The ADA gives great flexibility for employers and employees to find accommodations. Ultimately, employers get to decide whether the accommodation is reasonable. Courts will ask employers to ‘show their work’ if they determine an accommodation is not reasonable. The entire process should be documented.

Planning for 2021

The looming new year requires employers to plan for multiple scenarios. If Congress extends the FFCRA, then employers will have to recalibrate to meet a new set of leave limits. Presumably, government reimbursement limits would remain unchanged.

If Congress takes no action, employers are left in the same position they were in April. Nothing prevents employers from providing benefits beyond what the FMLA requires. While many employers will not have the resources to provide paid leave without government assistance, it is an option. Employers should sit down with counsel and develop a flexible plan that will address each possible scenario.

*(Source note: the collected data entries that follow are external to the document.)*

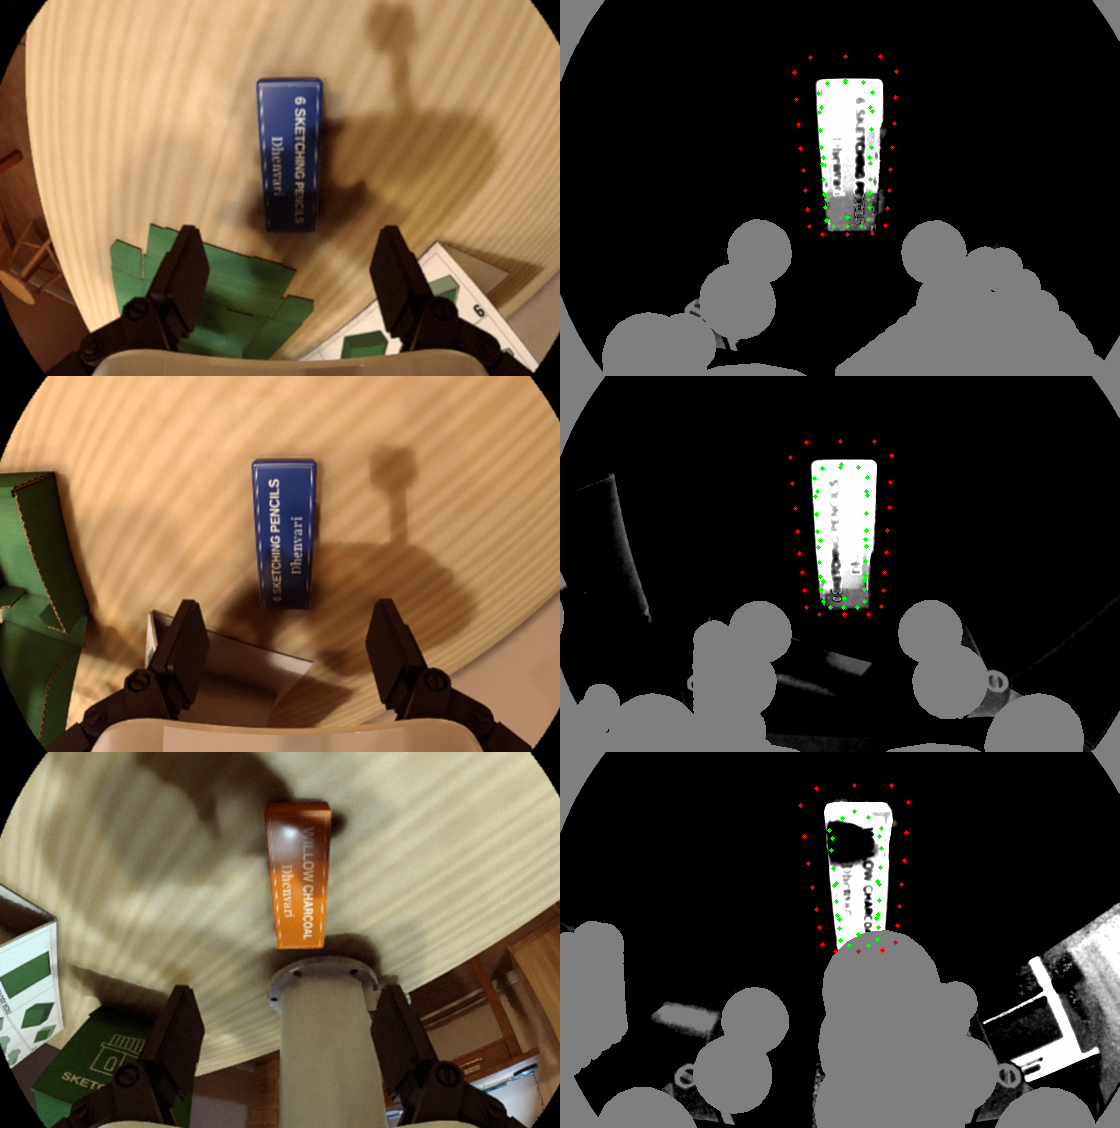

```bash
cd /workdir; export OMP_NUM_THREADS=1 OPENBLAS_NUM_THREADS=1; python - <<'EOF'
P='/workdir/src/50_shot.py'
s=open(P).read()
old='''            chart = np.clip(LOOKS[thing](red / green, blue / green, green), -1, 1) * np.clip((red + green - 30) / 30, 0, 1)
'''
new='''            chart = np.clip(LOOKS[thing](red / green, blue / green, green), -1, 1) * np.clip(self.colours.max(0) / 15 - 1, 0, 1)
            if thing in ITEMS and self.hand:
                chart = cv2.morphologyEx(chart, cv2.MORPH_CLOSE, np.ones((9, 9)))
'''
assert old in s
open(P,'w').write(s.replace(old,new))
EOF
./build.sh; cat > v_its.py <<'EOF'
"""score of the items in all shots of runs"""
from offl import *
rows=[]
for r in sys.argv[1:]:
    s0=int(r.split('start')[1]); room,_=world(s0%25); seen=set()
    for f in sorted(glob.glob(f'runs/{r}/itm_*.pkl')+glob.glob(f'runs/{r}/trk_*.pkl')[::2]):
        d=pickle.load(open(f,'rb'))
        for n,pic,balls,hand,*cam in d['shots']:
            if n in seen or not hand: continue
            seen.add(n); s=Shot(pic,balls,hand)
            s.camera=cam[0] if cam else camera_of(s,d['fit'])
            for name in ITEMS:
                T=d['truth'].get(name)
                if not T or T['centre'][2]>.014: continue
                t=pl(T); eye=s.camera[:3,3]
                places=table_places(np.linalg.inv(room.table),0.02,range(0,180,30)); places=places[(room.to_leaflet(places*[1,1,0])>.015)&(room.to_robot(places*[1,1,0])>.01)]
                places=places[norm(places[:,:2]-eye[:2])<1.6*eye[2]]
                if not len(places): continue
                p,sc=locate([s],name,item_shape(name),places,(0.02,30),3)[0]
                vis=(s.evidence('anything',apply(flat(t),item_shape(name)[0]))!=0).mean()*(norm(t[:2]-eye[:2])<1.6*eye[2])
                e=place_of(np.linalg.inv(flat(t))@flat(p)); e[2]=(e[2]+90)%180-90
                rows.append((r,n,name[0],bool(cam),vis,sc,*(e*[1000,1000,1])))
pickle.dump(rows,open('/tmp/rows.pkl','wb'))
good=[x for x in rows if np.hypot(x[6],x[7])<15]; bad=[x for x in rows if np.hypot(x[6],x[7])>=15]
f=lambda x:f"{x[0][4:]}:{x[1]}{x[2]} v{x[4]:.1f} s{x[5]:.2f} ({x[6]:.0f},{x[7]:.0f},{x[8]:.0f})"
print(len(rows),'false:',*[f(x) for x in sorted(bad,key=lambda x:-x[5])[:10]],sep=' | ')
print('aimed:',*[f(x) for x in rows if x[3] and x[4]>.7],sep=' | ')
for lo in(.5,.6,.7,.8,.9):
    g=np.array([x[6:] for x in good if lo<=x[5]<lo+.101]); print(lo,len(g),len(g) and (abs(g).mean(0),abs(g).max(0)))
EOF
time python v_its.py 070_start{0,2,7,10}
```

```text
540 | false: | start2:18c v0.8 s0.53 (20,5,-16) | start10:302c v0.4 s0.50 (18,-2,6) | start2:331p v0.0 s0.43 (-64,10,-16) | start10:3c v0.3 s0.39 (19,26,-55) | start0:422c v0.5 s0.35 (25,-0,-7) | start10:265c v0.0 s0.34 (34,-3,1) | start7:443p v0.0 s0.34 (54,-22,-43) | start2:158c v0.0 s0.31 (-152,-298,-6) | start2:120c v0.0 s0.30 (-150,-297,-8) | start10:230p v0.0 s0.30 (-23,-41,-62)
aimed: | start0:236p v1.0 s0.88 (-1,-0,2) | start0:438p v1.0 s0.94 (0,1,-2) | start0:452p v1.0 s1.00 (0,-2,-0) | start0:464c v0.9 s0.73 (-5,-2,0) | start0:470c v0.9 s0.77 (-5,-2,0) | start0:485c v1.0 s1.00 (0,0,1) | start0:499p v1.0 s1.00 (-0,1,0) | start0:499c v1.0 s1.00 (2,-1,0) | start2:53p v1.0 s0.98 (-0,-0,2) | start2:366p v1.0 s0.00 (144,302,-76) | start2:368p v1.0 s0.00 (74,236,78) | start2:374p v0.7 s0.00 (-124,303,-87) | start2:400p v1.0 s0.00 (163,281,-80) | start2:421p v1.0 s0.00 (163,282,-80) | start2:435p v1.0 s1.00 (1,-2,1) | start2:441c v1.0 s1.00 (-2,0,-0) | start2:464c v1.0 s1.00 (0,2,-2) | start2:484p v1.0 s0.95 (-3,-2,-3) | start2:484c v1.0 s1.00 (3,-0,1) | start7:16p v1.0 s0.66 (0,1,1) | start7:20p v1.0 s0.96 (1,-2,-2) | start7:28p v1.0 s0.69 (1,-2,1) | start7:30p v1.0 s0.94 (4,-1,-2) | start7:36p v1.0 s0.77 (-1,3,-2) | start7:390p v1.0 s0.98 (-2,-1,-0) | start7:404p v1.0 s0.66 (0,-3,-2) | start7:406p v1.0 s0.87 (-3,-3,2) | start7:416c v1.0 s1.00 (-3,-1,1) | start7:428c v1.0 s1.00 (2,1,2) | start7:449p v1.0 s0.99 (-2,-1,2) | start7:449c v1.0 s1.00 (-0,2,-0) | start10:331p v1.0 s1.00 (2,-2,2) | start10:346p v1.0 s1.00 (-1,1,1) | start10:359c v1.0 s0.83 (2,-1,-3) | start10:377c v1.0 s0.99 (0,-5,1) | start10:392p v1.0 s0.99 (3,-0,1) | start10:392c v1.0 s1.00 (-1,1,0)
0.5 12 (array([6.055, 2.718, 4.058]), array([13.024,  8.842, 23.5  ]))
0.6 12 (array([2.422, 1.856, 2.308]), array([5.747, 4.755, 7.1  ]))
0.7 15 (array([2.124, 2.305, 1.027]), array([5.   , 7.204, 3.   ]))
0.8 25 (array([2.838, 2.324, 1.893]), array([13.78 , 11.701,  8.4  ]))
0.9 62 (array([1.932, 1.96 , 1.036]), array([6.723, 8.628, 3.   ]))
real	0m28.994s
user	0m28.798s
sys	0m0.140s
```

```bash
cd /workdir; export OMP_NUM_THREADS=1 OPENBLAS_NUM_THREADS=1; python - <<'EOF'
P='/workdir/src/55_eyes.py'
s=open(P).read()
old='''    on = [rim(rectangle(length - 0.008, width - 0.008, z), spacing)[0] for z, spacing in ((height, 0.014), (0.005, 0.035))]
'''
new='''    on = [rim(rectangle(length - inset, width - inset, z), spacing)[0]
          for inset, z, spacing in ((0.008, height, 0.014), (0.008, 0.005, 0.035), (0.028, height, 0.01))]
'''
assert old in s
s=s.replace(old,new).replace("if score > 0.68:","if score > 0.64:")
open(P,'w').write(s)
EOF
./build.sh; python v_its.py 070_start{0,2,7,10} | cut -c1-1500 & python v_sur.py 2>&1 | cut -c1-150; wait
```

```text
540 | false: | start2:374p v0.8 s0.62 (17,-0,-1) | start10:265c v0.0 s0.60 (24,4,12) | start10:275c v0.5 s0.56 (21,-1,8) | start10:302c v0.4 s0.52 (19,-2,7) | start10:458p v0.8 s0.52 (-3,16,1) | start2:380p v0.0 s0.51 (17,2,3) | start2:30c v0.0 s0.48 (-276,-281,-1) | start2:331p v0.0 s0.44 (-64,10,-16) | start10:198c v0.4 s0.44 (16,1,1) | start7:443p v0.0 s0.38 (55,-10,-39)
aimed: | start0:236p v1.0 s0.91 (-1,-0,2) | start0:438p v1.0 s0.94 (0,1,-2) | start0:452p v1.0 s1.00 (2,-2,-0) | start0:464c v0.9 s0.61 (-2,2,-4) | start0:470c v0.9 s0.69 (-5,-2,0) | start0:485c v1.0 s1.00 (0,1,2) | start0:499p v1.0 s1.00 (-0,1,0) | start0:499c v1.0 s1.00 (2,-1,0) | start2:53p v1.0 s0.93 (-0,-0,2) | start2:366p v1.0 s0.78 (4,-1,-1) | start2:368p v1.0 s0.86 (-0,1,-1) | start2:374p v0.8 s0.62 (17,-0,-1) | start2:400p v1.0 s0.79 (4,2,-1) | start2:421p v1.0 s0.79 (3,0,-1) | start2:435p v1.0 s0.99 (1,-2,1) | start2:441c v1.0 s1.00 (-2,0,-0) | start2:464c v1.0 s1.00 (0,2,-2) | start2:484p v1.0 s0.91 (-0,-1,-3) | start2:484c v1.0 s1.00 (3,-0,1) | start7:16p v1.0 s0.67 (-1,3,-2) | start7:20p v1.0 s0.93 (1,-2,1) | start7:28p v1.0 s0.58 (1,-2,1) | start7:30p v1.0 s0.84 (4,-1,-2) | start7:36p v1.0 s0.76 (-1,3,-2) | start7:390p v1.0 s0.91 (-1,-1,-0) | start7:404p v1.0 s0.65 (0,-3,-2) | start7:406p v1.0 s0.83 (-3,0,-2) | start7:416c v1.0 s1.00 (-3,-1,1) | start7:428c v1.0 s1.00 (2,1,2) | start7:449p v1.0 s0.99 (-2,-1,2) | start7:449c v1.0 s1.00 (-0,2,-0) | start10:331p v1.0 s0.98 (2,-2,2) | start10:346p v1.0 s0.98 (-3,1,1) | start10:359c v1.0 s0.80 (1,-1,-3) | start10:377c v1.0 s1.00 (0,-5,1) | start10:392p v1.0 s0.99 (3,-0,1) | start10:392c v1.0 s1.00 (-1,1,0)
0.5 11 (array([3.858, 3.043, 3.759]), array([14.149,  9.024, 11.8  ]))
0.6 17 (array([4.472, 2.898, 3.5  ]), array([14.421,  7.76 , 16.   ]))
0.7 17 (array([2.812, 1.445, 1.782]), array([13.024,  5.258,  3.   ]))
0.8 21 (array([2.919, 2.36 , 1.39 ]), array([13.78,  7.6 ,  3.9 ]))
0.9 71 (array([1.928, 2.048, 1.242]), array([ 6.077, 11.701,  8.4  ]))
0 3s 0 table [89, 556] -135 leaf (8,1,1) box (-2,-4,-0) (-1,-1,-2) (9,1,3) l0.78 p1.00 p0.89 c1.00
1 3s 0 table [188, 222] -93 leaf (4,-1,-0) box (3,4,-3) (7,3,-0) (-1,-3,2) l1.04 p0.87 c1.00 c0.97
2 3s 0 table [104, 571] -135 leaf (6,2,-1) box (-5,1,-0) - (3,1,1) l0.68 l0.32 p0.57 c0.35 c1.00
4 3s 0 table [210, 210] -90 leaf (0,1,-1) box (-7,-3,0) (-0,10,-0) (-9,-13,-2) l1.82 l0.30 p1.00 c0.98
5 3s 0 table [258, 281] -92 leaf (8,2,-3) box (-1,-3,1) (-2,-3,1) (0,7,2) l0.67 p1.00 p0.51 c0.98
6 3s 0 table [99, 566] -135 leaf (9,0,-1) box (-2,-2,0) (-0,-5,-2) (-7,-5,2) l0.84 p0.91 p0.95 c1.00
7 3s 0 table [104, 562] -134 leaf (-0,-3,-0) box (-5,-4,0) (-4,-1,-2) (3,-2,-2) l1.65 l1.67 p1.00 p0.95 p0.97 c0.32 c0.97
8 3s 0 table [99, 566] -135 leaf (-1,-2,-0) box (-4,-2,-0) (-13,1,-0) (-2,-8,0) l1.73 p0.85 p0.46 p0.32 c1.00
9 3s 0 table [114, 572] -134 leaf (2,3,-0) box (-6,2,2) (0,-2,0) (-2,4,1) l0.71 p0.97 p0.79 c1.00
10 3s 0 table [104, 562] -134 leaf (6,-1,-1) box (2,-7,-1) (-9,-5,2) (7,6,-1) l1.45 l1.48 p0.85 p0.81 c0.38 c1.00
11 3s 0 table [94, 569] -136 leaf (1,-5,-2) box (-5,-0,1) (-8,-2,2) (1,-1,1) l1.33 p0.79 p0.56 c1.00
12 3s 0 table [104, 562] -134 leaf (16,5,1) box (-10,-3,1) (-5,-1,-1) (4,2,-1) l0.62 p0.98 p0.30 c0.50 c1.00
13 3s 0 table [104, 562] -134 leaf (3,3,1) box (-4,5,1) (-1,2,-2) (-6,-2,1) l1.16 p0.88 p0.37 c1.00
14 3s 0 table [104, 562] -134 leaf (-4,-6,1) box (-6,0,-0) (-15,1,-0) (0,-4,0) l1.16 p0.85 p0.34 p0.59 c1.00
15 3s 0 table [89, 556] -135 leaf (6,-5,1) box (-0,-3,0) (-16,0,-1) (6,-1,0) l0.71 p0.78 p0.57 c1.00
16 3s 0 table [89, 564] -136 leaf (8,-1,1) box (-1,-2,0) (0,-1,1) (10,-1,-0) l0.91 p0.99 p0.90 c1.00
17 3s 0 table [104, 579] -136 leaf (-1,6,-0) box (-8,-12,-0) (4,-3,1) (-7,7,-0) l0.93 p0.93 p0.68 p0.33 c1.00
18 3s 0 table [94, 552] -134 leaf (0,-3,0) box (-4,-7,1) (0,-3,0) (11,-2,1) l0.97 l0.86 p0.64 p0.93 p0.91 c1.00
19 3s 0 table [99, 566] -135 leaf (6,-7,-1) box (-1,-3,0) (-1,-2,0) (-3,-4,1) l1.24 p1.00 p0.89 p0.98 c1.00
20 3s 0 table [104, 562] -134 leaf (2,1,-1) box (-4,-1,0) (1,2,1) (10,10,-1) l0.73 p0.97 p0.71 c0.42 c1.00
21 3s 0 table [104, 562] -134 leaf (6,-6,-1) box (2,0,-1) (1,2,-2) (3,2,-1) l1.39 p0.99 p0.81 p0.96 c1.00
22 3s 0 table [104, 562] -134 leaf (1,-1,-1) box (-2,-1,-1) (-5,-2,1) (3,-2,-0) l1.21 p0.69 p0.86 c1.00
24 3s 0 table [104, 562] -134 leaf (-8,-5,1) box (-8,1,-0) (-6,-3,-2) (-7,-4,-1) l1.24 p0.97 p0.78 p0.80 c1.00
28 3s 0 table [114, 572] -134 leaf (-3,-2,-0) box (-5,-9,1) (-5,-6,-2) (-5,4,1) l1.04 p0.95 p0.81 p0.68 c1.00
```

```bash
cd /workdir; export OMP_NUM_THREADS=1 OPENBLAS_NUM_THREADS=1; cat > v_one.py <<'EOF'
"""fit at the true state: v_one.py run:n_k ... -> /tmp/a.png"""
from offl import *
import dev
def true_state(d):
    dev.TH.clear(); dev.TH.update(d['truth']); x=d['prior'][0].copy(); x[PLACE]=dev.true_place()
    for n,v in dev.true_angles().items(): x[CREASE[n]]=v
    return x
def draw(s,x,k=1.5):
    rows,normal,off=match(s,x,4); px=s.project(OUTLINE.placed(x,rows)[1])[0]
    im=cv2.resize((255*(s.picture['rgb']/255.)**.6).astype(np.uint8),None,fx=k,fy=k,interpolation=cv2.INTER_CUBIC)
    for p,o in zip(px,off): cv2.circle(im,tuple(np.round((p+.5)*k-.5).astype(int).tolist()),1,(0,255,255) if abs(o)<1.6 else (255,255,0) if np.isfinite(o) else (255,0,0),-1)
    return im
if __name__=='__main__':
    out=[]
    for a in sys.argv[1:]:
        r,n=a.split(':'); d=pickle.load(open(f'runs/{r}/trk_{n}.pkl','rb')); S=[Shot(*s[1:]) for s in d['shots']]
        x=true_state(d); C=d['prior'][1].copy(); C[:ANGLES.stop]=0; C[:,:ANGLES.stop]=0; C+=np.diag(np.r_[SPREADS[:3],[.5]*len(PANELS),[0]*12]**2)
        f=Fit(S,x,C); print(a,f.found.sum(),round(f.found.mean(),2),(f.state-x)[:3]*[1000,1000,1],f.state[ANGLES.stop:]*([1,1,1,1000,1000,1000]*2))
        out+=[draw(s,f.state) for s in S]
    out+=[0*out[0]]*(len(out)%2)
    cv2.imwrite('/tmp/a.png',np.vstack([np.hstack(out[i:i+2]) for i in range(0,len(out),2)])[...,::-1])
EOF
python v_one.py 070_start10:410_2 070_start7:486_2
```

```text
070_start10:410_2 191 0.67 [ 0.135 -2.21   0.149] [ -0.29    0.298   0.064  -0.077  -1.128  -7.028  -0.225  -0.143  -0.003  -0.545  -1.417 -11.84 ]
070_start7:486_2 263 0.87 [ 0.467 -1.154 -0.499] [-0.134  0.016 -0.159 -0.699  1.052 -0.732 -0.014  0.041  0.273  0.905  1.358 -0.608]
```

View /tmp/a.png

Key factors to incorporate into planning include:

  • Infection rates. Changes in cases where your business and customers are located will impact the need for total or partial shutdowns.
  • Telecommuting. By now most businesses have determined who can and cannot do their job remotely. As the pandemic affects markets and the workforce, employers may have to reassess how they do their work.
  • Risks to essential workers. Workers who have been working with the public for months may be more likely to get sick. They may also be more subject to stress-related illnesses and absences. Employers should assume that essential workers will need more sick leave.
  • Parental obligations. Even if working parents juggled kids and work so far, some fatigue may be setting in. Since many parents won’t be able to take paid leave, this could be a good time to consider other options. Perhaps offer backup childcare or set up on-site facilities to monitor distance learning.